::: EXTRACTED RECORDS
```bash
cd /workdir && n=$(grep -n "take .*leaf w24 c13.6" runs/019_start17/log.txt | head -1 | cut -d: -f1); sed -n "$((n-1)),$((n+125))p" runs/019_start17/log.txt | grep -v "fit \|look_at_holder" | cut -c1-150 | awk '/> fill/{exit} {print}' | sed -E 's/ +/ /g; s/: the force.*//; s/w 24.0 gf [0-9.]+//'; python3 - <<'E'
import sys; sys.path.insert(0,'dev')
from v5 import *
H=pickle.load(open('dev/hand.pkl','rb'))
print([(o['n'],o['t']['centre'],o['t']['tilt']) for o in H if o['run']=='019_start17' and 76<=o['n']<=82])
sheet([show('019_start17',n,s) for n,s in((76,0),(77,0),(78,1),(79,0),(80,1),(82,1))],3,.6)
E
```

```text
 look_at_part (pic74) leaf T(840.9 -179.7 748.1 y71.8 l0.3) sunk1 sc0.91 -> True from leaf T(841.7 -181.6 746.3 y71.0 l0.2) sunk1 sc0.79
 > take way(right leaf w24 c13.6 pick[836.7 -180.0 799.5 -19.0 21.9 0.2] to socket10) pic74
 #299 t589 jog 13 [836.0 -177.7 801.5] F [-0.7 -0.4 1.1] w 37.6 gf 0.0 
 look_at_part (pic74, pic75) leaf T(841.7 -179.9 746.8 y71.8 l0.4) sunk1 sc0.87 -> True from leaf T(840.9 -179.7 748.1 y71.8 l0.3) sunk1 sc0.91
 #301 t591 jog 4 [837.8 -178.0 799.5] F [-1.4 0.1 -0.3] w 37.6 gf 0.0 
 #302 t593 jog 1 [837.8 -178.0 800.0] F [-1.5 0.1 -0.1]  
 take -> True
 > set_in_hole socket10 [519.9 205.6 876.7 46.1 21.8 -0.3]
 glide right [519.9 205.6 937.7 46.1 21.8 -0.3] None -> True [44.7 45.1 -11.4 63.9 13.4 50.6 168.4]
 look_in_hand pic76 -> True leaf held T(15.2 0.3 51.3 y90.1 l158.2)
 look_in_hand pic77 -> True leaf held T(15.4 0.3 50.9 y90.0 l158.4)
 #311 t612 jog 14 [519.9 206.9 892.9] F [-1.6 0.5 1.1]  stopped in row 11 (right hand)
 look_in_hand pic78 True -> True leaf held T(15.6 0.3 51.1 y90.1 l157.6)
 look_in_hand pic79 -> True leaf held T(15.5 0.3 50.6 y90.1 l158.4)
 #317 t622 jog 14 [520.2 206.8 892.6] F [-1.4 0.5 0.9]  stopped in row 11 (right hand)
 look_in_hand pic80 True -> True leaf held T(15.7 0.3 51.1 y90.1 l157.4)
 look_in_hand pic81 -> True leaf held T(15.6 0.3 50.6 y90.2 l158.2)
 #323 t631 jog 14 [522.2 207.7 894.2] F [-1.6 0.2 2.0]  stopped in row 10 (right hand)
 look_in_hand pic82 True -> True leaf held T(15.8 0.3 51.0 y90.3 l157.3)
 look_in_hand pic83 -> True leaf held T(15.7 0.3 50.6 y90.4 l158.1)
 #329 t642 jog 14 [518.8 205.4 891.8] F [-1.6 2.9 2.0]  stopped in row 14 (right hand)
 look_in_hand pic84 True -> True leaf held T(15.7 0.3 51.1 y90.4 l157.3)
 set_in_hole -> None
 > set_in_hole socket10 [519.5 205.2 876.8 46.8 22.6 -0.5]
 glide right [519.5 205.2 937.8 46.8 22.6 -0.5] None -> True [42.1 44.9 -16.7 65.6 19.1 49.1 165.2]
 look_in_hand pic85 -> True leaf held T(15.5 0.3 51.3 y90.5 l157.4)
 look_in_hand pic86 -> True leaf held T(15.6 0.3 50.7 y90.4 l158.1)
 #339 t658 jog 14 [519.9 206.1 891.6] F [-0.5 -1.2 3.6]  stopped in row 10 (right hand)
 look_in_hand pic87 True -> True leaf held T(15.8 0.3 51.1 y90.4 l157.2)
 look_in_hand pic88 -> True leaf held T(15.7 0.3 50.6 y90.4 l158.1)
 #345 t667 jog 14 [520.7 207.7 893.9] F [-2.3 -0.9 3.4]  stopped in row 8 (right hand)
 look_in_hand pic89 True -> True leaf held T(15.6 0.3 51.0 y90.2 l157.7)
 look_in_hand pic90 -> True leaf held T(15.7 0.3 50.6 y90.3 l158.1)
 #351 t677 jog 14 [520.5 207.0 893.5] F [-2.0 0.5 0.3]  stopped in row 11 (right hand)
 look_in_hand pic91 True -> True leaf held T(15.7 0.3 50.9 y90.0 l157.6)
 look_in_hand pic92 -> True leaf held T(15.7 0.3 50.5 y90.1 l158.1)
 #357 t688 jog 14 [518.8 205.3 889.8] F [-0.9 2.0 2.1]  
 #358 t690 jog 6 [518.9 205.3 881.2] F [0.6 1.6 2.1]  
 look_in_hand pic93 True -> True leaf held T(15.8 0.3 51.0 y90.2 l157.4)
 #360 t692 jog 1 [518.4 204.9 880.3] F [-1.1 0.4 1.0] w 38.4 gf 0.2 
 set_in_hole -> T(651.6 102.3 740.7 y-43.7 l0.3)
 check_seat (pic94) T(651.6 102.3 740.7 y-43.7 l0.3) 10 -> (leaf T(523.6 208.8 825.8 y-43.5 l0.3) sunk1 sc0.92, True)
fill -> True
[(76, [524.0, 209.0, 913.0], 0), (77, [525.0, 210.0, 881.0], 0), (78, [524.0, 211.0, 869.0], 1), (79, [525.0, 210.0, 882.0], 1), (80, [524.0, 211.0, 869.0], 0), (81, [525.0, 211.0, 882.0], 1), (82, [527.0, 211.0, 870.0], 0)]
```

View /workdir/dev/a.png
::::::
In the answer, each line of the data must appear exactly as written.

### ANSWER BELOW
```bash
cd /workdir && n=$(grep -n "take .*leaf w24 c13.6" runs/019_start17/log.txt | head -1 | cut -d: -f1); sed -n "$((n-1)),$((n+125))p" runs/019_start17/log.txt | grep -v "fit \|look_at_holder" | cut -c1-150 | awk '/> fill/{exit} {print}' | sed -E 's/ +/ /g; s/: the force.*//; s/w 24.0 gf [0-9.]+//'; python3 - <<'E'
import sys; sys.path.insert(0,'dev')
from v5 import *
H=pickle.load(open('dev/hand.pkl','rb'))
print([(o['n'],o['t']['centre'],o['t']['tilt']) for o in H if o['run']=='019_start17' and 76<=o['n']<=82])
sheet([show('019_start17',n,s) for n,s in((76,0),(77,0),(78,1),(79,0),(80,1),(82,1))],3,.6)
E
```

```text
 look_at_part (pic74) leaf T(840.9 -179.7 748.1 y71.8 l0.3) sunk1 sc0.91 -> True from leaf T(841.7 -181.6 746.3 y71.0 l0.2) sunk1 sc0.79
 > take way(right leaf w24 c13.6 pick[836.7 -180.0 799.5 -19.0 21.9 0.2] to socket10) pic74
 #299 t589 jog 13 [836.0 -177.7 801.5] F [-0.7 -0.4 1.1] w 37.6 gf 0.0 
 look_at_part (pic74, pic75) leaf T(841.7 -179.9 746.8 y71.8 l0.4) sunk1 sc0.87 -> True from leaf T(840.9 -179.7 748.1 y71.8 l0.3) sunk1 sc0.91
 #301 t591 jog 4 [837.8 -178.0 799.5] F [-1.4 0.1 -0.3] w 37.6 gf 0.0 
 #302 t593 jog 1 [837.8 -178.0 800.0] F [-1.5 0.1 -0.1]  
 take -> True
 > set_in_hole socket10 [519.9 205.6 876.7 46.1 21.8 -0.3]
 glide right [519.9 205.6 937.7 46.1 21.8 -0.3] None -> True [44.7 45.1 -11.4 63.9 13.4 50.6 168.4]
 look_in_hand pic76 -> True leaf held T(15.2 0.3 51.3 y90.1 l158.2)
 look_in_hand pic77 -> True leaf held T(15.4 0.3 50.9 y90.0 l158.4)
 #311 t612 jog 14 [519.9 206.9 892.9] F [-1.6 0.5 1.1]  stopped in row 11 (right hand)
 look_in_hand pic78 True -> True leaf held T(15.6 0.3 51.1 y90.1 l157.6)
 look_in_hand pic79 -> True leaf held T(15.5 0.3 50.6 y90.1 l158.4)
 #317 t622 jog 14 [520.2 206.8 892.6] F [-1.4 0.5 0.9]  stopped in row 11 (right hand)
 look_in_hand pic80 True -> True leaf held T(15.7 0.3 51.1 y90.1 l157.4)
 look_in_hand pic81 -> True leaf held T(15.6 0.3 50.6 y90.2 l158.2)
 #323 t631 jog 14 [522.2 207.7 894.2] F [-1.6 0.2 2.0]  stopped in row 10 (right hand)
 look_in_hand pic82 True -> True leaf held T(15.8 0.3 51.0 y90.3 l157.3)
 look_in_hand pic83 -> True leaf held T(15.7 0.3 50.6 y90.4 l158.1)
 #329 t642 jog 14 [518.8 205.4 891.8] F [-1.6 2.9 2.0]  stopped in row 14 (right hand)
 look_in_hand pic84 True -> True leaf held T(15.7 0.3 51.1 y90.4 l157.3)
 set_in_hole -> None
 > set_in_hole socket10 [519.5 205.2 876.8 46.8 22.6 -0.5]
 glide right [519.5 205.2 937.8 46.8 22.6 -0.5] None -> True [42.1 44.9 -16.7 65.6 19.1 49.1 165.2]
 look_in_hand pic85 -> True leaf held T(15.5 0.3 51.3 y90.5 l157.4)
 look_in_hand pic86 -> True leaf held T(15.6 0.3 50.7 y90.4 l158.1)
 #339 t658 jog 14 [519.9 206.1 891.6] F [-0.5 -1.2 3.6]  stopped in row 10 (right hand)
 look_in_hand pic87 True -> True leaf held T(15.8 0.3 51.1 y90.4 l157.2)
 look_in_hand pic88 -> True leaf held T(15.7 0.3 50.6 y90.4 l158.1)
 #345 t667 jog 14 [520.7 207.7 893.9] F [-2.3 -0.9 3.4]  stopped in row 8 (right hand)
 look_in_hand pic89 True -> True leaf held T(15.6 0.3 51.0 y90.2 l157.7)
 look_in_hand pic90 -> True leaf held T(15.7 0.3 50.6 y90.3 l158.1)
 #351 t677 jog 14 [520.5 207.0 893.5] F [-2.0 0.5 0.3]  stopped in row 11 (right hand)
 look_in_hand pic91 True -> True leaf held T(15.7 0.3 50.9 y90.0 l157.6)
 look_in_hand pic92 -> True leaf held T(15.7 0.3 50.5 y90.1 l158.1)
 #357 t688 jog 14 [518.8 205.3 889.8] F [-0.9 2.0 2.1]  
 #358 t690 jog 6 [518.9 205.3 881.2] F [0.6 1.6 2.1]  
 look_in_hand pic93 True -> True leaf held T(15.8 0.3 51.0 y90.2 l157.4)
 #360 t692 jog 1 [518.4 204.9 880.3] F [-1.1 0.4 1.0] w 38.4 gf 0.2 
 set_in_hole -> T(651.6 102.3 740.7 y-43.7 l0.3)
 check_seat (pic94) T(651.6 102.3 740.7 y-43.7 l0.3) 10 -> (leaf T(523.6 208.8 825.8 y-43.5 l0.3) sunk1 sc0.92, True)
fill -> True
[(76, [524.0, 209.0, 913.0], 0), (77, [525.0, 210.0, 881.0], 0), (78, [524.0, 211.0, 869.0], 1), (79, [525.0, 210.0, 882.0], 1), (80, [524.0, 211.0, 869.0], 0), (81, [525.0, 211.0, 882.0], 1), (82, [527.0, 211.0, 870.0], 0)]
```

View /workdir/dev/a.png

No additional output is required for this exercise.